Stand: 10.02.2025 06:00 Uhr

Abtreibungsgegner haben offenbar versucht, am Lobbyregister vorbei Einfluss auf Bundestagsabgeordnete zu nehmen. Recherchen von NDR und BR zeigen: Ein Verein aus Bayern fällt dabei besonders auf.

Von Anna Klühspies, Nadja Mitzkat, NDR, Sammy Khamis, BR

Der Verein "Aktion Lebensrecht für Alle" (ALfA e.V.) hat nach Recherchen von NDR und BR in den vergangenen Monaten mehrfach Postkarten, Briefe und ihre Vereinszeitschrift "Lebensforum" an Bundestagsabgeordnete verschickt. Darin fordern sie den Erhalt der jetzigen Regelung von Paragraf 218 Strafgesetzbuch, der Schwangerschaftsabbrüche unter Strafe stellt.

Der Verein hatte im Oktober vergangenen Jahres seine Mitglieder dazu aufgerufen, vor allem Abgeordnete von der FDP anzuschreiben. Mit Hilfe der Postkarten sollten die Abgeordneten darin bestärkt werden, "die rot-grüne ideologiegetriebene und lebensfeindliche Politik nicht weiter zu unterstützen".

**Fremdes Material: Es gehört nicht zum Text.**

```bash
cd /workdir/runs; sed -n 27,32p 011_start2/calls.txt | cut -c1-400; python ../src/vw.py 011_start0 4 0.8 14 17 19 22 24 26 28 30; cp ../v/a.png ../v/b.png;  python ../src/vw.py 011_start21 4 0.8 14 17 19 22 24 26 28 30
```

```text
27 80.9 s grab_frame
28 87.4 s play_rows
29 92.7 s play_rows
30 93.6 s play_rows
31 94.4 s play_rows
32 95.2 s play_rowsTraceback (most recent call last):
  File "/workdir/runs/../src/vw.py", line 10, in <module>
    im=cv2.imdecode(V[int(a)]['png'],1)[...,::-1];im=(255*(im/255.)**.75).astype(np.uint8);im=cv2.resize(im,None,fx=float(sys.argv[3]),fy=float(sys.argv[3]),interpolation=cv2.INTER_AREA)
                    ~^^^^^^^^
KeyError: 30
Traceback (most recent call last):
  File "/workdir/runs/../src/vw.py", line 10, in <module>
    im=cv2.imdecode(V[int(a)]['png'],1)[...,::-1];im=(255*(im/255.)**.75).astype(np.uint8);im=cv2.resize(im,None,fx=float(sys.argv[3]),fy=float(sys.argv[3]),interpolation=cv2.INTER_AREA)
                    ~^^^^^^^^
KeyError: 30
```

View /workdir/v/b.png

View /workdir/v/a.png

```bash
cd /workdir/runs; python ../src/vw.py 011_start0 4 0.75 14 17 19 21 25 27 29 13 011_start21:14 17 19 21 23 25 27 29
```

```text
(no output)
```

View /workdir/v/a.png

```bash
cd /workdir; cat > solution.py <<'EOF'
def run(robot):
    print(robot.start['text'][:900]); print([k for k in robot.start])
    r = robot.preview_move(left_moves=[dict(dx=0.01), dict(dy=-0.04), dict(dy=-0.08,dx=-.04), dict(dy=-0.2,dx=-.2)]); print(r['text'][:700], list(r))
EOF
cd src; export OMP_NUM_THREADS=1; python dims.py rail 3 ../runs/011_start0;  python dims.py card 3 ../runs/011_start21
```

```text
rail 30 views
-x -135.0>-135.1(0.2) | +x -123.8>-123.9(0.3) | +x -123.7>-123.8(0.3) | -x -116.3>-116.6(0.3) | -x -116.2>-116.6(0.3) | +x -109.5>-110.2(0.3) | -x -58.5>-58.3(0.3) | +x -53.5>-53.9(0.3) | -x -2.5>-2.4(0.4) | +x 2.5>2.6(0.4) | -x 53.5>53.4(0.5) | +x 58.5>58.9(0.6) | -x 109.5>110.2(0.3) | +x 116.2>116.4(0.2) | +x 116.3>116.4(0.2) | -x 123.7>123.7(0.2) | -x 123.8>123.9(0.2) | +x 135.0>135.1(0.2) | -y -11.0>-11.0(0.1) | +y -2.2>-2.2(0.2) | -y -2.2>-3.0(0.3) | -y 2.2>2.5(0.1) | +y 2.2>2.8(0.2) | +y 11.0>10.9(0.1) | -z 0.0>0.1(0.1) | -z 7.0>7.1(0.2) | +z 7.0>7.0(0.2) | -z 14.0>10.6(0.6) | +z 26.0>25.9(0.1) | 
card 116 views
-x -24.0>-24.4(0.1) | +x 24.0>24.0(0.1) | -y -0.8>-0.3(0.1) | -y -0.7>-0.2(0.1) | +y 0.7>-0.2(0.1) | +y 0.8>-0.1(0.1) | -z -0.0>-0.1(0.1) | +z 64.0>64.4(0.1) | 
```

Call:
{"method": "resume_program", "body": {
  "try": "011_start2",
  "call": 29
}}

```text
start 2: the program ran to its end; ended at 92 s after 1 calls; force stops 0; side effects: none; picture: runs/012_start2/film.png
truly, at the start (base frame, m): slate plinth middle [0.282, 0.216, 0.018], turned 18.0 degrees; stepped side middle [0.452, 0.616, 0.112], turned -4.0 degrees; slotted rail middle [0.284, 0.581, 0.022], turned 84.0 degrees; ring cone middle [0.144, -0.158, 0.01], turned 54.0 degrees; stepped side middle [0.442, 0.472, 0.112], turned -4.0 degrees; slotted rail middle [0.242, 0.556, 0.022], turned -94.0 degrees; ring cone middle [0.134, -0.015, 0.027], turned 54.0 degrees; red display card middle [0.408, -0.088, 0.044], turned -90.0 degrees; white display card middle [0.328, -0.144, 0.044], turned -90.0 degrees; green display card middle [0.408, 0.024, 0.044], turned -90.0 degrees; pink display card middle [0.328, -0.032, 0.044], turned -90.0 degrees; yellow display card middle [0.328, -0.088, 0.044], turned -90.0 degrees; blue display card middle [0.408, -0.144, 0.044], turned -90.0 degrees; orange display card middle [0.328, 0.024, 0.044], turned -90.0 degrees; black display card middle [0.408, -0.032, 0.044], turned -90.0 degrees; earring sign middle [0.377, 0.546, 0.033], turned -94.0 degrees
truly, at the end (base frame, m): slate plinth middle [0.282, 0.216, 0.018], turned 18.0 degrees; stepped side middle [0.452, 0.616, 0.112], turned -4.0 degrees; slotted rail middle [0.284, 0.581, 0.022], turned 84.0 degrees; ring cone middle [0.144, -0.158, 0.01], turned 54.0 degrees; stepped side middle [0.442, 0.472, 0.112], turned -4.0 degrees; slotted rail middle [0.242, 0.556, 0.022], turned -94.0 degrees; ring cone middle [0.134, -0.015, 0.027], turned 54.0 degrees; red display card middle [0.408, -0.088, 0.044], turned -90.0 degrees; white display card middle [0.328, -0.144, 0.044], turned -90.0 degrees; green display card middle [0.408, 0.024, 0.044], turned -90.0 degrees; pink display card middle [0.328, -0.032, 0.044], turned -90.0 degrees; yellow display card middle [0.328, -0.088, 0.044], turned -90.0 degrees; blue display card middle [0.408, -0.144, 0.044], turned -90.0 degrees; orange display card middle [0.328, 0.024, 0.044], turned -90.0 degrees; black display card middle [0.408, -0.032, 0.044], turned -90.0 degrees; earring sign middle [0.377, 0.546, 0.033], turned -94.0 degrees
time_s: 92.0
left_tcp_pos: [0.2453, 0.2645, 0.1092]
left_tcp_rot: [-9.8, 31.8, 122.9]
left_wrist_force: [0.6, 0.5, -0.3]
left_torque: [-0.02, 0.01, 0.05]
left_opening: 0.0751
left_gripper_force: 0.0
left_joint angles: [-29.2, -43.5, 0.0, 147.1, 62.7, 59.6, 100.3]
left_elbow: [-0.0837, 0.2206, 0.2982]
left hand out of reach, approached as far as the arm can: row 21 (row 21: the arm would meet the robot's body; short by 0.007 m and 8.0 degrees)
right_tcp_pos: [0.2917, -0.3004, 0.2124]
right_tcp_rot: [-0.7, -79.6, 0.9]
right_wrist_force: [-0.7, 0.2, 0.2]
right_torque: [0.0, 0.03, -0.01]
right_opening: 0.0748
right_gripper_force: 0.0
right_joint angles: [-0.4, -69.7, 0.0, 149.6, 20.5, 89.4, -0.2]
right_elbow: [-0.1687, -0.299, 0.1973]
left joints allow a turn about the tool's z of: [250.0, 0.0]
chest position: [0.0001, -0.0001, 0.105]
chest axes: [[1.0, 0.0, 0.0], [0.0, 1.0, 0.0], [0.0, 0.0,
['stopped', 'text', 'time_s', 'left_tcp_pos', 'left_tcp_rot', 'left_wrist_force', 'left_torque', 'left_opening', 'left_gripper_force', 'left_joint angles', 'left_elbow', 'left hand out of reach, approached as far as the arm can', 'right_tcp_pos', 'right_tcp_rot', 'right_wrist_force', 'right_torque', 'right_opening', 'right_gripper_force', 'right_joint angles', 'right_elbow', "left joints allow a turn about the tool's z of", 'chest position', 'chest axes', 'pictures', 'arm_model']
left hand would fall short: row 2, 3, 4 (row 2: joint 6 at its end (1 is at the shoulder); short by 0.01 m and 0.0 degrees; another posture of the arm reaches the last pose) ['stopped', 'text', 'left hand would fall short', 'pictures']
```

Bundestagsabgeordnete von SPD und Grünen hatten im November 2024 eine Gesetzesinitiative in den Bundestag eingebracht. Sie sieht vor, Schwangerschaftsabbrüche bis zur zwölften Woche zu legalisieren. Bisher fallen Abtreibungen grundsätzlich unter das Strafgesetzbuch, bleiben aber in der Regel straffrei.

Verein ALfA gegen Schwangerschaftsabbrüche

Der Verein ALfA aus Augsburg ist 11.000 Mitglieder stark und Teil der selbsternannten "Lebensschützer-Bewegung", die aus einer Vielzahl von Gruppen und Einzelpersonen besteht und ein gemeinsames Ziel hat: gegen Schwangerschaftsabbrüche vorzugehen.

Auch die ALfA-Bundesvorsitzende Cornelia Kaminski wandte sich mit einem Brief im Januar 2025 an die Abgeordneten und forderte sie auf, gegen eine Neuregelung von Paragraf 218 zu stimmen. Die Bundesregierung sei rechtlich verpflichtet, den Schutz des ungeborenen Lebens wirksam zu verstärken. Schwangerschaftsabbrüche nicht mehr unter Strafe zu stellen, "dient erkennbar nicht diesem Ziel".

Lobbygesetz schreibt Registrierungspflicht vor

Für Aurel Eschmann vom Verein LobbyControl sind die mehrfachen versuchten Einflussnahmen von ALfA e.V. ein klares Indiz dafür, dass sich der Verein im Lobbyregister eintragen lassen müsste. Seit 2021 sind Interessenvertreter und -vertreterinnen, die versuchen, Bundestagsabgeordnete in ihrem Sinne zu beeinflussen, wenn sie dies unter anderem "regelmäßig" tun und ihr Handeln "auf Dauer angelegt" ist, verpflichtet, sich dort eintragen zu lassen.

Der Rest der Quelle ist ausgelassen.